Council condemned over social worker’s ‘wholly inappropriate’ probe into baby abuse claims
Council bosses have come under fire from a family court judge who said a social worker investigating a baby-abuse allegation had gathered evidence in a “wholly inappropriate” way.
Judge Thomas Greensmith said social services staff had investigated after a two-month-old girl suffered a broken collarbone and doctors suggested that she might have been injured by her mother or father.
The judge said the social worker had interviewed the baby’s mother and grandmother during a home visit – and had separately interviewed the baby’s four-year-old half-sister.
He said it was “difficult to overstate” how “unprofessionally prepared” the social worker’s notes of the meeting with the baby’s mother and grandmother were – and he said the four-year-old half-sister had not been interviewed in a “professional manner”.
Judge Greensmith has outlined concerns in a written ruling on the case published following a private family court hearing in Liverpool during the summer.
He said the children could not be identified in media reports, and he has not named the council involved or the social worker.
Council bosses had asked him to make findings about the cause of the baby’s injury – he had concluded that she had been hurt accidentally.
Social services bosses had agreed that the baby and her half-sister could be cared for at home.
But the judge said both children had been temporarily taken from home, and placed in the care of a relative for some months, pending the outcome of investigations.
Judge Greensmith said the social worker had “largely made up” her “formal notes” about two weeks after her meetings with the mother and grandmother, and the four-year-old half-sister.
There had been a dispute about what was said during the meeting with the mother and grandmother, but the social worker’s contemporaneous handwritten notes had not been produced until the court hearing was under way.
“The contemporaneous notes comprised seven pages of handwritten material,” said Judge Greensmith in his ruling.
“It is difficult to overstate how unprofessionally prepared these notes were.
“They were largely undated, they failed accurately to recall who was present, much of the handwriting is illegible, they were in large part disjointed and had to be translated by [the social worker].”
Judge Greensmith said the social worker’s notes of her meeting the with four-year-old half-sister were “as illegible and disjointed as the other notes”.

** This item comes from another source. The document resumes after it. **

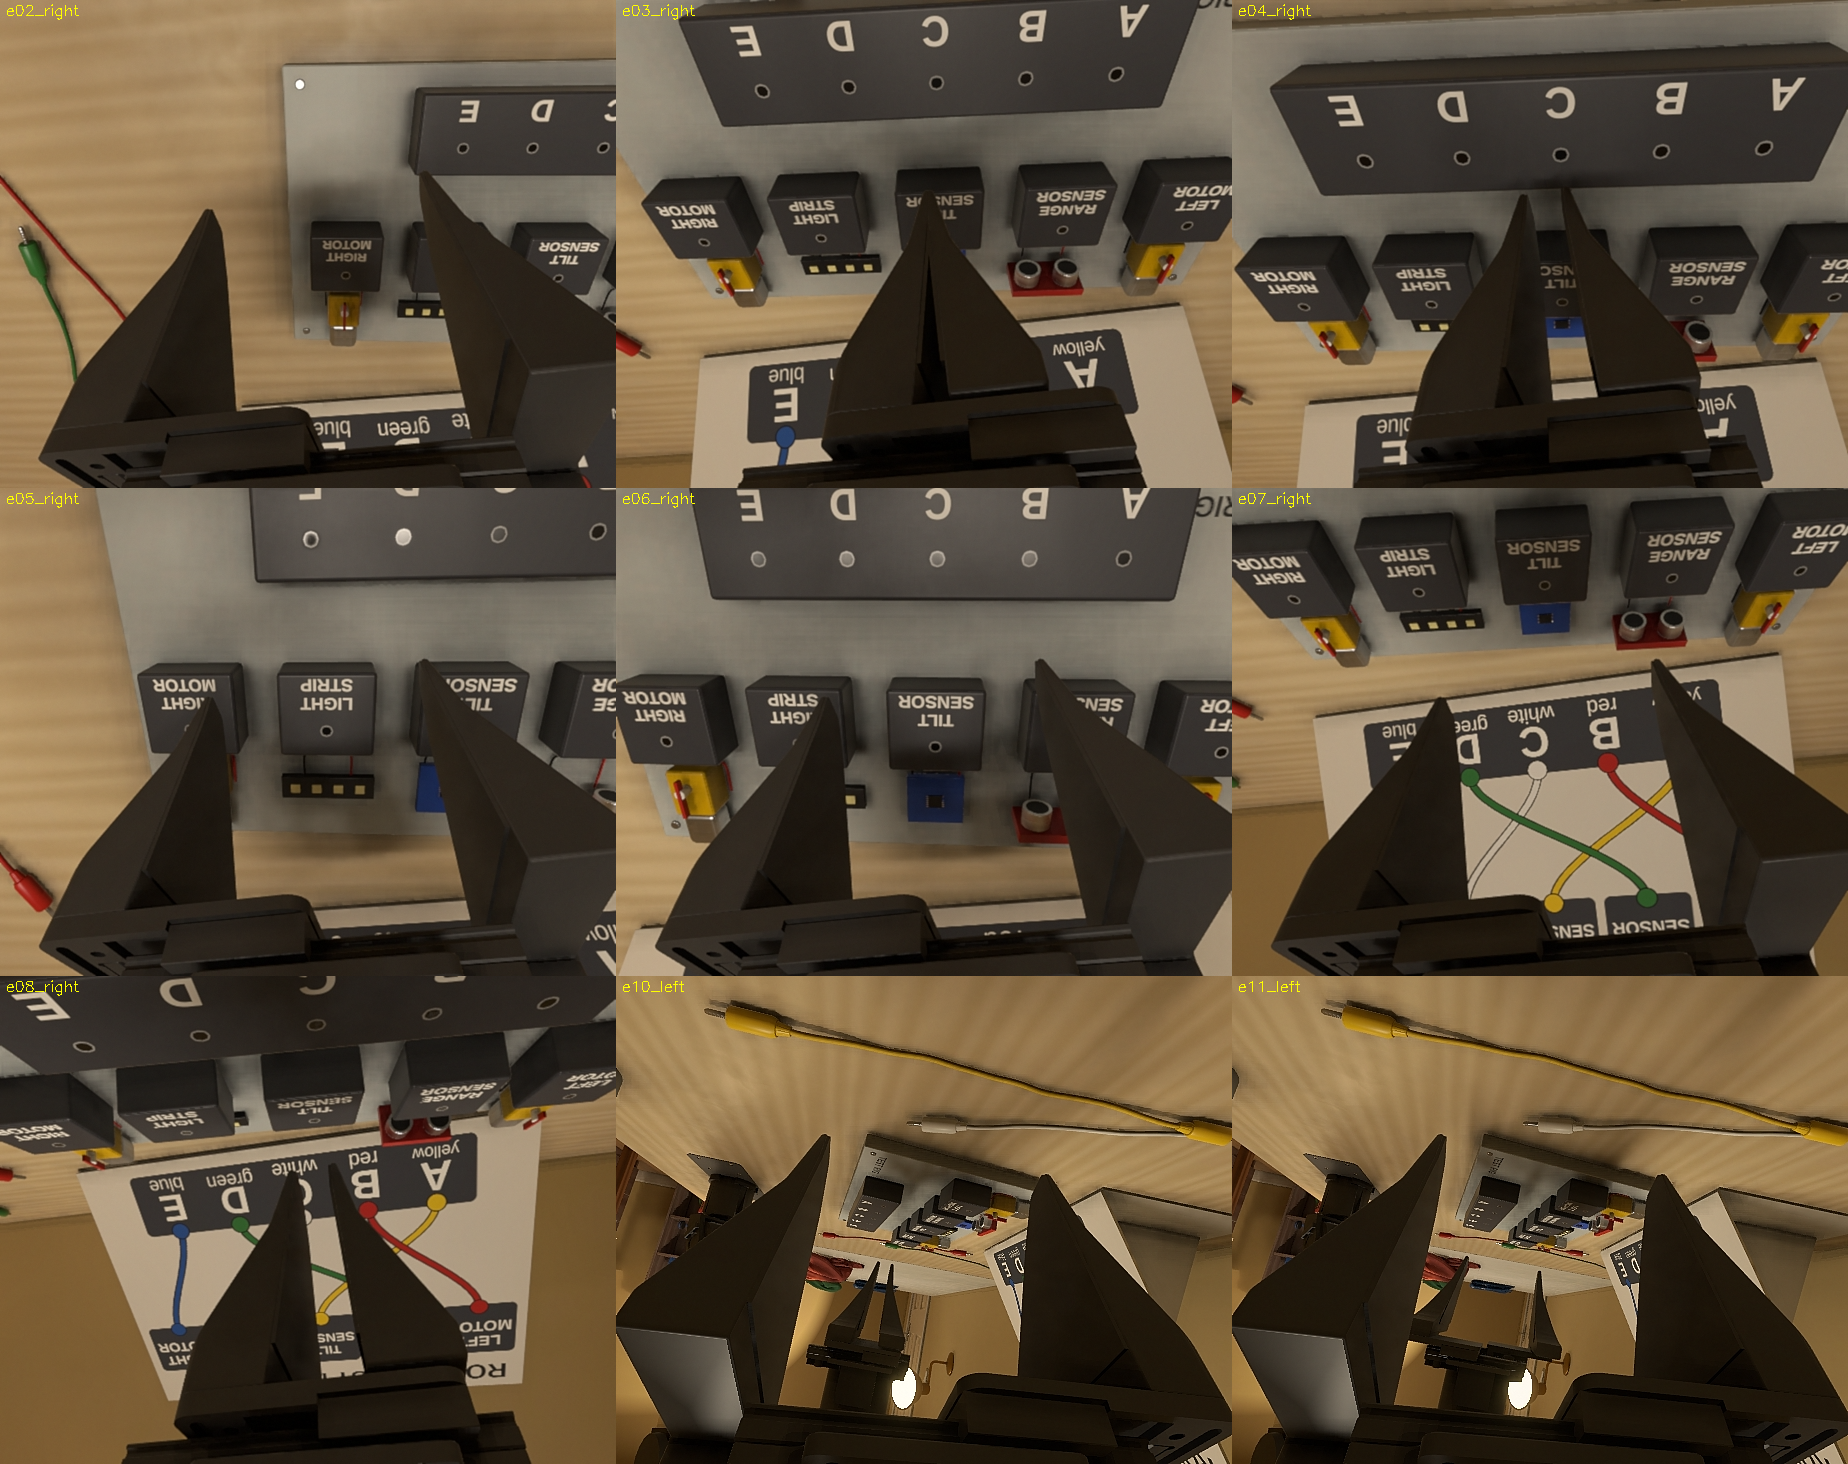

He said the child had not been interviewed in a “professional manner”, and guidelines covering the interviewing of children had not been followed.
The social worker said she had been trained in how to interview children.
But Judge Greensmith said, if the social worker had been properly trained, he had “grave reservations as to the quality and effectiveness of that training”.
“The gathering and recording of evidence by the social worker was, in my view, wholly inappropriate,” the judge added.
“The local authority was investigating an allegation of serious child abuse where it was thought possible that an eight-week-old baby had been seriously injured by one or other of the parents.
“In discharging its duties, the local authority could and should, in my view, have kept proper notes in a professional way which would have served as a coherent, contemporaneous record and this did not happen.”
Judge Greensmith said there may be “significant areas for improvement” in the training the council gave social workers.